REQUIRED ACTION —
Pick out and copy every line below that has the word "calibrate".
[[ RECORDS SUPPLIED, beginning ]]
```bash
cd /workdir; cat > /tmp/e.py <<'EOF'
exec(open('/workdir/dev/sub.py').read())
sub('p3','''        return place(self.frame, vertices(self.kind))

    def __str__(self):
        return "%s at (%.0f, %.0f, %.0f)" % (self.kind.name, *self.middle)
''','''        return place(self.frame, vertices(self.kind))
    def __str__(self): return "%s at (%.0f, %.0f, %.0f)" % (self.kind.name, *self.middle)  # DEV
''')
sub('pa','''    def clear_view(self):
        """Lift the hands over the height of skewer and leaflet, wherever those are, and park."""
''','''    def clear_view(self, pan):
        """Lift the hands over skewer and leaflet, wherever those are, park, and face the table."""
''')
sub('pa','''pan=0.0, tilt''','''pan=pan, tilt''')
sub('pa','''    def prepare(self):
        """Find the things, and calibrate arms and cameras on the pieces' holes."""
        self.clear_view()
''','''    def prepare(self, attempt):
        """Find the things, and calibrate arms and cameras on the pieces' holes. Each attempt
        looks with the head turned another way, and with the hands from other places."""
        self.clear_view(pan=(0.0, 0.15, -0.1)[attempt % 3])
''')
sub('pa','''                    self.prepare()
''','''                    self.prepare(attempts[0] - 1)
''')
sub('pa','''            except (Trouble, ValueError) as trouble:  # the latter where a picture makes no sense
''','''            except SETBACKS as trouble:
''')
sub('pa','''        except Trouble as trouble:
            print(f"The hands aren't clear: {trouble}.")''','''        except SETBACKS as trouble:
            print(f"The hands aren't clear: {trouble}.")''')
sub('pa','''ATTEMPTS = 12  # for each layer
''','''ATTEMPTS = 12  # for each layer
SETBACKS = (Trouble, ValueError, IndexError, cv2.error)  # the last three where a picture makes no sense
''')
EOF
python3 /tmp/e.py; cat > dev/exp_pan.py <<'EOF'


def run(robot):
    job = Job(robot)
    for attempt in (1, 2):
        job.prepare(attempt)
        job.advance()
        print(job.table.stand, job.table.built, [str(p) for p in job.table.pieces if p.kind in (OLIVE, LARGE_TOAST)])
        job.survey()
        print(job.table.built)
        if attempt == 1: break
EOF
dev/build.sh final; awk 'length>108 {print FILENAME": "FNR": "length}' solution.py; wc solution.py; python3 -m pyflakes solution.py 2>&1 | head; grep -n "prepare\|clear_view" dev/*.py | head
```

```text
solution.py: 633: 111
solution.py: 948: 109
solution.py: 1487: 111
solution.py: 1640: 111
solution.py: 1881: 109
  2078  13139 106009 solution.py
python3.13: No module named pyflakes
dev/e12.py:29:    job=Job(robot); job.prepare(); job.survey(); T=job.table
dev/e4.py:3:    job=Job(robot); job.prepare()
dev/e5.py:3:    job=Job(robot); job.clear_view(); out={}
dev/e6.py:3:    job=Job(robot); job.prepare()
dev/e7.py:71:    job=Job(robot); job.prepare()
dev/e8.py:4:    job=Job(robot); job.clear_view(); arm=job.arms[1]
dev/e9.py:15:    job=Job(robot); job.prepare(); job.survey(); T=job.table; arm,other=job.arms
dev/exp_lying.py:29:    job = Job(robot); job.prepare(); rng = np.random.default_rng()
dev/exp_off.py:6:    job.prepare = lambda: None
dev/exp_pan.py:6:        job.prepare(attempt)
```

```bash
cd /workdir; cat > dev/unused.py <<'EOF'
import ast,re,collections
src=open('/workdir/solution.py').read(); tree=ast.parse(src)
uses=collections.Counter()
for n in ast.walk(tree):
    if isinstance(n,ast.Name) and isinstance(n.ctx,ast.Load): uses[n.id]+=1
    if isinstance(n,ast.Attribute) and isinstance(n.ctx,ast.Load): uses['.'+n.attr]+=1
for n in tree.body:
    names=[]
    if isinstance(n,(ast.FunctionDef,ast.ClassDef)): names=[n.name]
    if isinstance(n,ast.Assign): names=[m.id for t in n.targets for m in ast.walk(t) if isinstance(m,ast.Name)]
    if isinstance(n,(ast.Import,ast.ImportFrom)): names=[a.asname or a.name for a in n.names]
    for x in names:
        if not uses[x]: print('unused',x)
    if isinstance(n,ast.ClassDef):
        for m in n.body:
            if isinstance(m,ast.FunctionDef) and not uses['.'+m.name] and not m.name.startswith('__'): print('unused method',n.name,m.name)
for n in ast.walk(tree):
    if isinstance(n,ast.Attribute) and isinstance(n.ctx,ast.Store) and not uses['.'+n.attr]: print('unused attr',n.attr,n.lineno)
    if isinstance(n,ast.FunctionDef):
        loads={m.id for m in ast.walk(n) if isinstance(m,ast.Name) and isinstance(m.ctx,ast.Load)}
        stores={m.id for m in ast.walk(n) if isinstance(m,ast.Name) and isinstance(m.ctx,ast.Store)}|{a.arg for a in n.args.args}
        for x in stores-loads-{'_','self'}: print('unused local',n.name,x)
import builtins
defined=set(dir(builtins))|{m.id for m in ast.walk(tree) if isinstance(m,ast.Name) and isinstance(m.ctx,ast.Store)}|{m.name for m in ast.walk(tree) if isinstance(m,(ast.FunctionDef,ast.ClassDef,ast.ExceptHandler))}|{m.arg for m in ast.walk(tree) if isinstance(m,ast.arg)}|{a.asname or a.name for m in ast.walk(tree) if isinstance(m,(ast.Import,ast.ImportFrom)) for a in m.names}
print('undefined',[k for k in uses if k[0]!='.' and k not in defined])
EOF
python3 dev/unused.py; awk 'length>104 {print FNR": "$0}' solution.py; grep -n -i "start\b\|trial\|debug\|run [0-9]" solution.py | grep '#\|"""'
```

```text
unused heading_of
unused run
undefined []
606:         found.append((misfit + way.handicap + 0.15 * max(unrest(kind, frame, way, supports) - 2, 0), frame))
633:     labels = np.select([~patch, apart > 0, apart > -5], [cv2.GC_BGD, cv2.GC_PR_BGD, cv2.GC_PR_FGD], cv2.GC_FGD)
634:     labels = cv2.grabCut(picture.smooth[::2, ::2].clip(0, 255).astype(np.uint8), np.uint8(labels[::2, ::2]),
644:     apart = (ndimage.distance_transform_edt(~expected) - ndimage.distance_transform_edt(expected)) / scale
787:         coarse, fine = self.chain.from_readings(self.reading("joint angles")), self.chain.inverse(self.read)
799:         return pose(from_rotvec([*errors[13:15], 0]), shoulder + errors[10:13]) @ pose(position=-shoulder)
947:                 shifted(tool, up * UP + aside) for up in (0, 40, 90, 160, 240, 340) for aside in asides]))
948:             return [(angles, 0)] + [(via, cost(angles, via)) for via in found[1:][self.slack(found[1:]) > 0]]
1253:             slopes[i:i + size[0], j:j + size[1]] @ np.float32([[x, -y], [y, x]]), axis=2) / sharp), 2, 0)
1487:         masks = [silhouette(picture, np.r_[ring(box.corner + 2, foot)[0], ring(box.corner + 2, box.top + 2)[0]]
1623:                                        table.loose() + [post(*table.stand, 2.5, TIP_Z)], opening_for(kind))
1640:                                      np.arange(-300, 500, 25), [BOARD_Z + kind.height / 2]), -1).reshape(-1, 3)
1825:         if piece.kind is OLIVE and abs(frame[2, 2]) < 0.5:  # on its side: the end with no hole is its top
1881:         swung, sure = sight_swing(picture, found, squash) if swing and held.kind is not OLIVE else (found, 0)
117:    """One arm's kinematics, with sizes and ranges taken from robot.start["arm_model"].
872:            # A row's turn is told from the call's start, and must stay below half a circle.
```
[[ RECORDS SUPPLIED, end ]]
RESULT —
        """Find the things, and calibrate arms and cameras on the pieces' holes."""
        """Find the things, and calibrate arms and cameras on the pieces' holes. Each attempt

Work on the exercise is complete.